Travel and Theory: Voyages and Visions - (Eds.) Jas Elsner and Joan-Pau Rubiés
Voyages and Visions: Towards a Cultural History of Travel
edited by Jas Elsner and Joan-Pau Rubiés
Pp. vii+344. London: Reaktion Books, 1999
Paperback, £16.95
Travel is currently a fashionable topic, and there has been much theoretical discussion about the nature of identity. This volume is far from innocent of such speculation, but is anchored in a series of varied and interesting essays each of which are valuable in themselves.
The whole is brought together in a very lengthy (56 page) introduction. This is helpful because all too frequently such collections lack focus. The editors locate their theme of travel as a quest, and of travel literature as a fundamental part of a system of empirical narrative practices.

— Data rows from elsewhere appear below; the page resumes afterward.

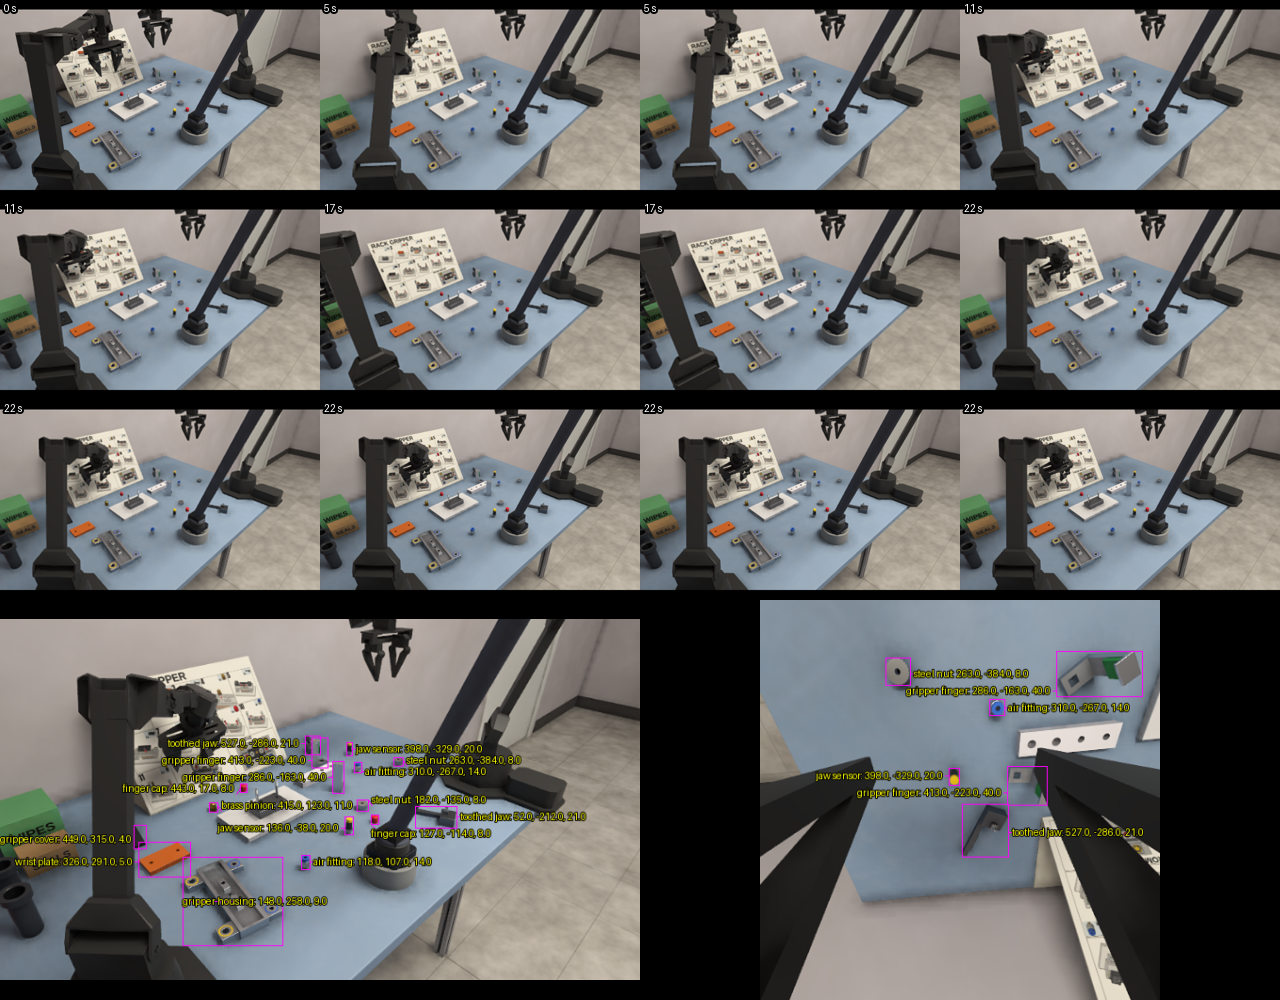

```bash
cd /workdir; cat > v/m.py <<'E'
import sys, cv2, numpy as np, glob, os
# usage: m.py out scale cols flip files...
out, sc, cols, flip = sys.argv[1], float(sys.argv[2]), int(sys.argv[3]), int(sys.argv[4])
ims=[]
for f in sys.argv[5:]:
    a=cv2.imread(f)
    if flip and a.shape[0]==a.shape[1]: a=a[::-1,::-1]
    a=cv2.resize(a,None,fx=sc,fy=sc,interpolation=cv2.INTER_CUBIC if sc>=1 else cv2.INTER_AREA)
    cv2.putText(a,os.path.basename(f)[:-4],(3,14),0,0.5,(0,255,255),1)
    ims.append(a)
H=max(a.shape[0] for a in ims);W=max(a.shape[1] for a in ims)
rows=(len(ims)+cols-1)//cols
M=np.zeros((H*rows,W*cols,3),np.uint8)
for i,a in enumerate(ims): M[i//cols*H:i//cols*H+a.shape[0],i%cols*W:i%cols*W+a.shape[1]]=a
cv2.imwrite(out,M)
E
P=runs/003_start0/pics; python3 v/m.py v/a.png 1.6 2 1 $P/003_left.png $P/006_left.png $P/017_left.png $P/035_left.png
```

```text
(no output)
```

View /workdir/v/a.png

They argue that the succession of cultural paradigms that have sustained travellers' quests - wisdom and salvation, education and science, progress and civilisation - have all eventually collapsed. Travellers' tales, real or fictional, have repeatedly served to build, reinforce, question, alter and destroy these paradigms. The editors close with science fiction, an indication of their scope. The contributions include: Rubies on European travel narratives in sixteenth-century America, a world in which history and myth co-existed; Wes Williams' more detailed piece on Montaigne's views of how travel changes us; and Peter Burke's use of François Bernier's Voyages in order to probe critically Said's theory on the Western construction of the Orient. Bernier was sympathetic to Indian culture and willing to use India to criticise France.
Melissa Celaresu considers views on Naples in the late eighteenth century and the nature of cosmopolitanism. Michael Bravo takes the issue forward by looking at James Rennell and British geography in the early nineteenth century. Nigel Leask turns the authorial vision on Mexico in the nineteenth-century, not least through William Prescott's The Conquest of Mexico (1843). Peter Hansen compares Alpine guides and Himalayan sherpas, and discusses how the sherpas constructed a heroic identity as climbers. Kasia Boddy looks at changes in the position of Europe in the postwar American imagination as assessed through fiction. Edward James concludes with a wonderfully informed discussion of science fiction. He asks how does one,
make a journey through absolute nothingness interesting?A fascinating and wide ranging volume.
Jeremy Black is Professor of History, University of Exeter.